ノートに記すほど、念入りに組み立てた計画が狂い始めてはいるが、たいした問題にはならないと考えている。ある程度の支障はつきもの。出来うる限り無くしたいが、終わったことを言っても仕方がない。それをどう巧く対処するか。男はポジティブに考えを巡らせる。
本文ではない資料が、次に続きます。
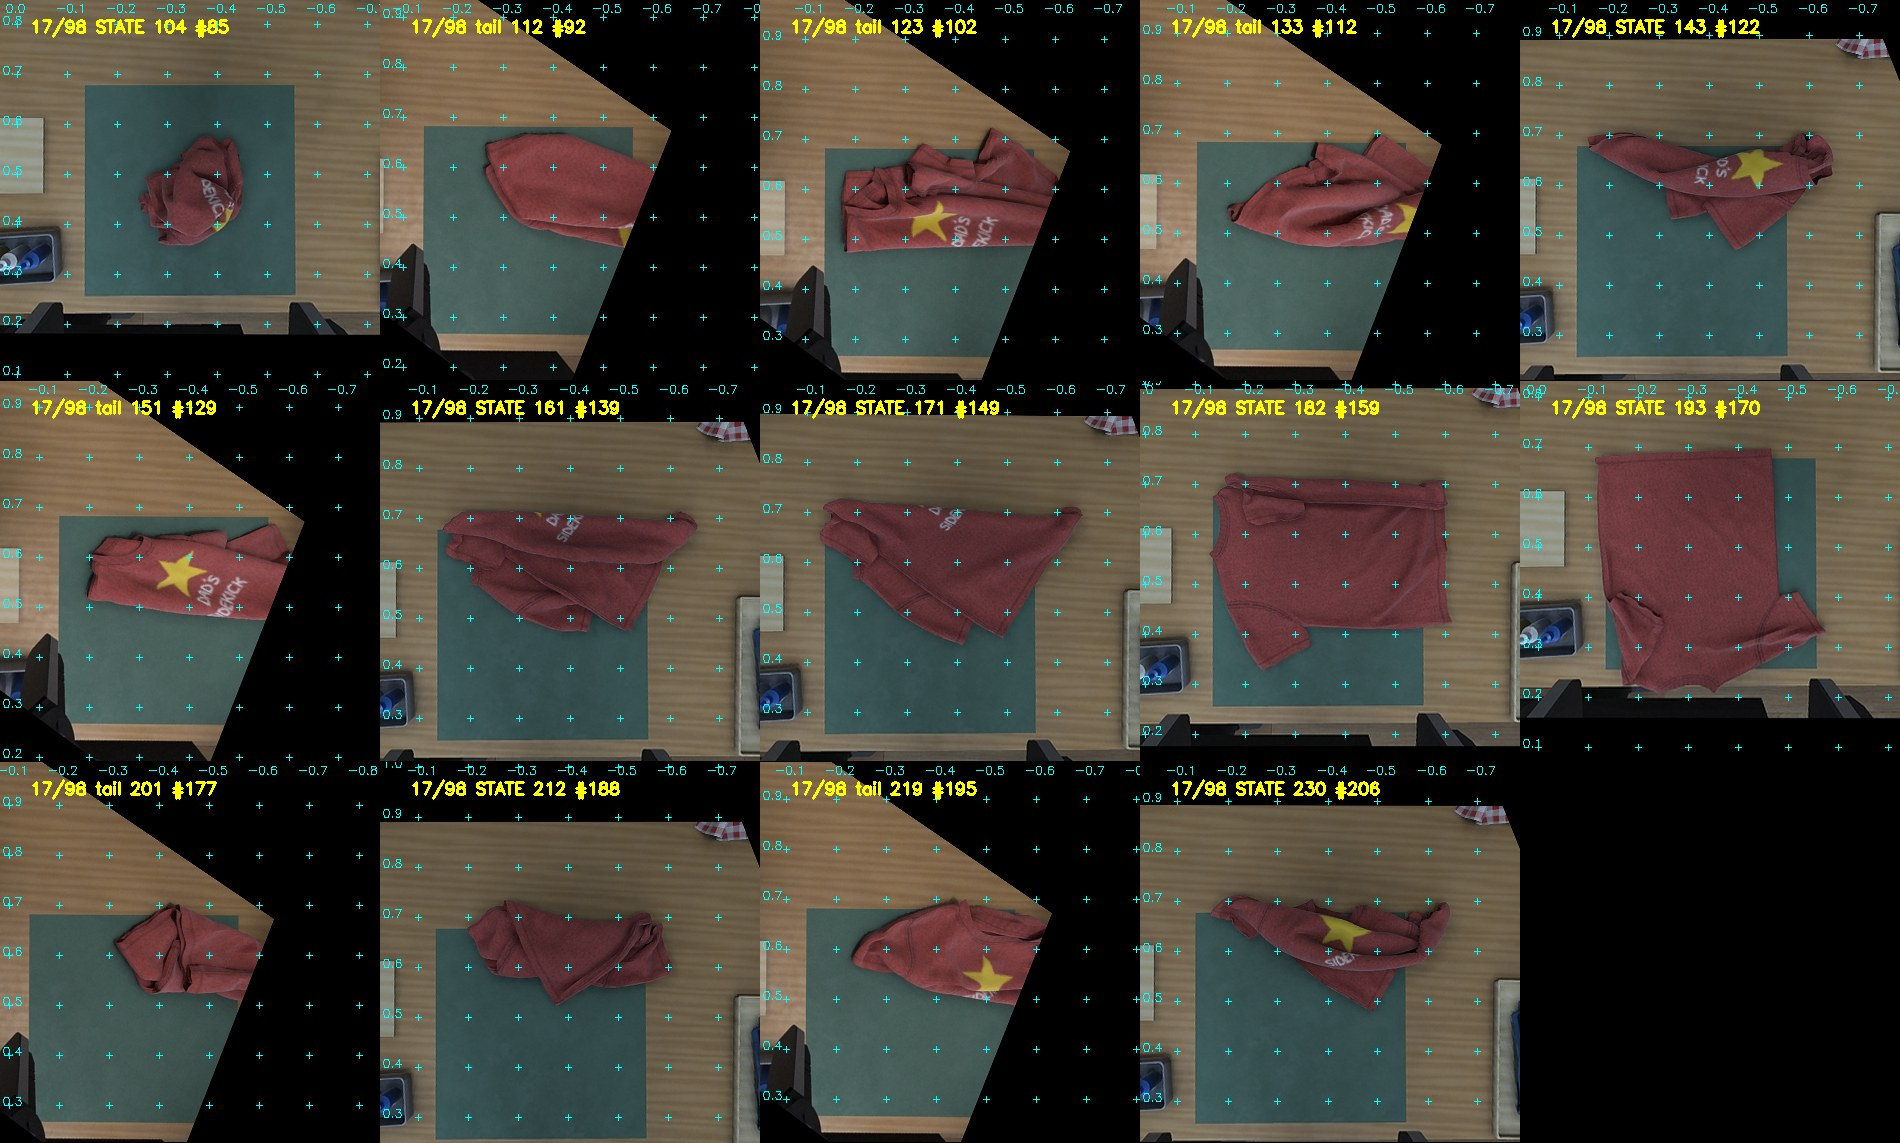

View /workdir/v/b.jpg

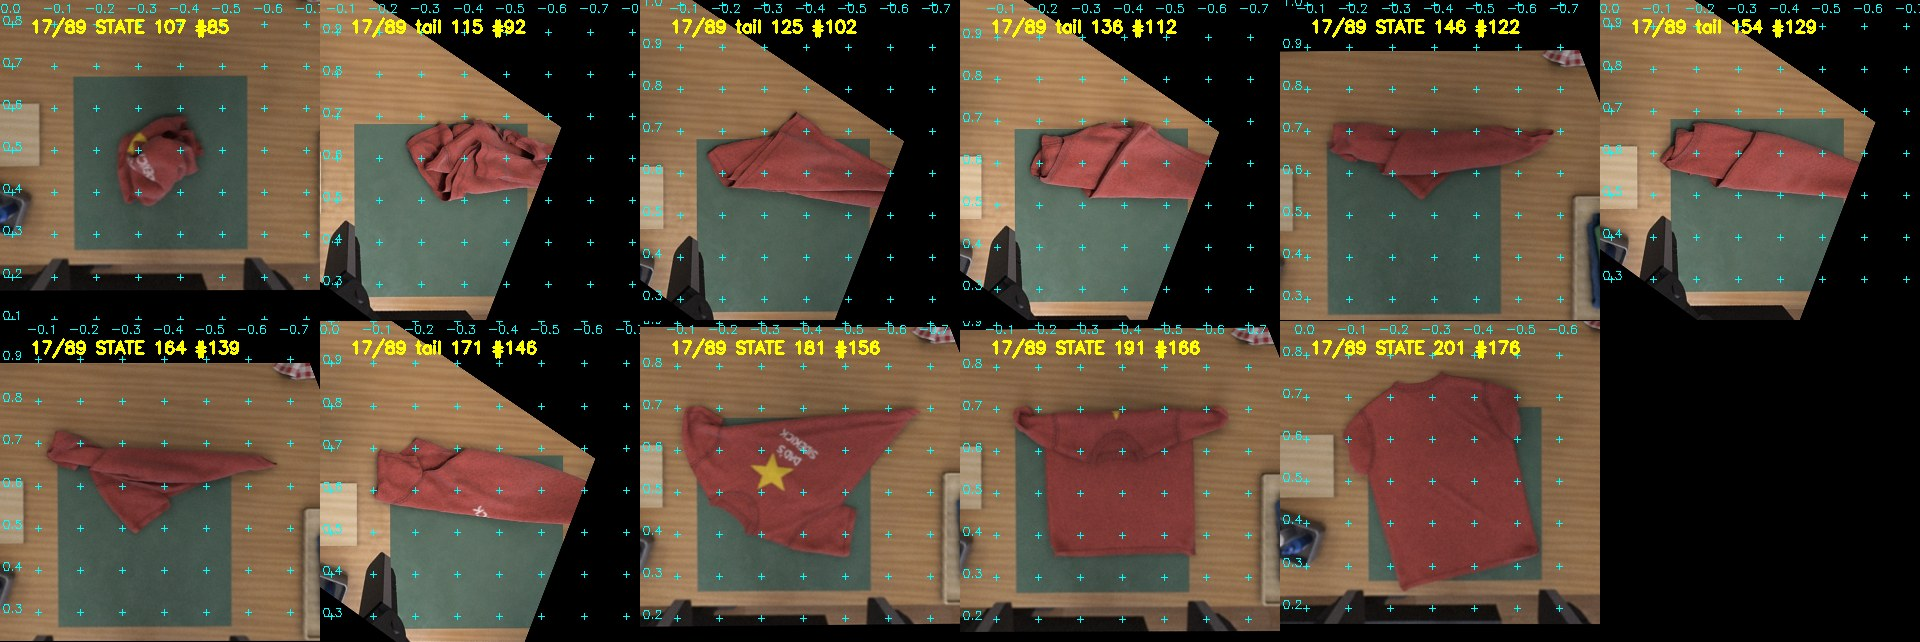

「ん? まぁ慌てなくてもいいだろう。じきにお前にも動いてもらうさ」
「…………」
黒と呼ばれる処刑人に対しても男はなおも笑みを浮かべる。揺るがない自信の現れは、男の所有するコマにその根拠があった。
「……だがまぁ急がないとまた蝿が来るかもな」
男の視線は試験管の中に揺らぐ、紫色の液体に向いていた。
§
何も進展がなかった。病院の中を適当に歩き回っているせいか、全く手掛りがない。
「死角が多いから俺から離れんなよ」
そんなことを言ってきたギルは意外だった。ギルがどんな表情だったのか見てみたかったが、暗くていまいち分からなかったのが少し残念に思える。
「どうした?」
「え……あ、何でもない」
すぐそばを歩くギルが尋ねてきた。思い出していたから何か不審だったのかもしれない。いつ襲われるか分からない状況ではある。気を引き締めないといけないと思った。何でもないと答えた私を、ギルはどう思ったのかは分からない。ただそうか……とだけ言っただけだ。
「ギルさん」
ふと、変わらず前を歩くスカルヘッドがギルを呼ぶ。最初どうしたのかと私は疑問が浮かんだ。そして、スカルヘッドは懐中電灯を消した。ギルは答えずに私を後ろに下がらせた。さすがに私にも分かった。二人が何かを感じ取ったのだろう。もしかしたら敵かもしれない。
「……!?」
一瞬だと思う。少なくとも私にはそれしか分からない。風が廊下をつき抜けた。
「ち、スカルヘッド。何でお前あっさり避けてんだ」
「え、い、いやそんなこと言われてもいささか荷が重いデス」
スカルヘッドはギルが言ったように避けたらしく、壁に張り付いている。そしてギルは片手で何かを受け止めていた。三日月の型をした光り輝く刃だ。受け止めた時に少し切ったらしく、手から血が少し流れている。私が気にかけると、そんな場合じゃないとギルは否定した。
「これに見覚えないか」
「……これって」
ギルが指したのは受け止めている刃だ。勢いをなくしたためか消えてしまっていくけど、よく見れば確かに見たことがある。
「こんばんは」
コツコツと足音を嫌に響かせて誰かが姿を見せる。現れたのはマスクをつけた看護士だ。私が、おそらくはギルも同じように想定した人物とは違っていた。
「不意打ちか? 大層な挨拶だな」
「忍び込んでる輩にそんなことを言われるとは思いませんでした」
「あぁ、それもそうか。だがこうでもしなきゃ入れないだろ?」
「そうですね。邪魔されるわけにはいかないので」
ギルと看護士が話している間、私は暗いなか目を凝らして探していた。あの風を巻き起こしたであろう人物を。
「リアちゃんは?」
見当たらない。たまらず私は直接尋ねた。いや、そもそもこの時私は疑問に感じるべきはずだった。けどそんな余裕はなかったんだと思う。
「いますよ。ここに」
それが合図だったように暗闇の中からリアちゃんが現れた。金色の髪を振り撒く女の子の姿だった。
「リアちゃん!」
私は駆けた。やっぱり無事だった。安心して早く手を取り合いたかった。
「バッ……!」
「……え?」
リアちゃんが突然腕を振るった。何の躊躇いもなく、風を撃った。それはつまり、私を狙ったということだ。
「あ……」
気付けば私は引き寄せられていた。一瞬ギルかと思ったけど違った。何とスカルヘッドだ。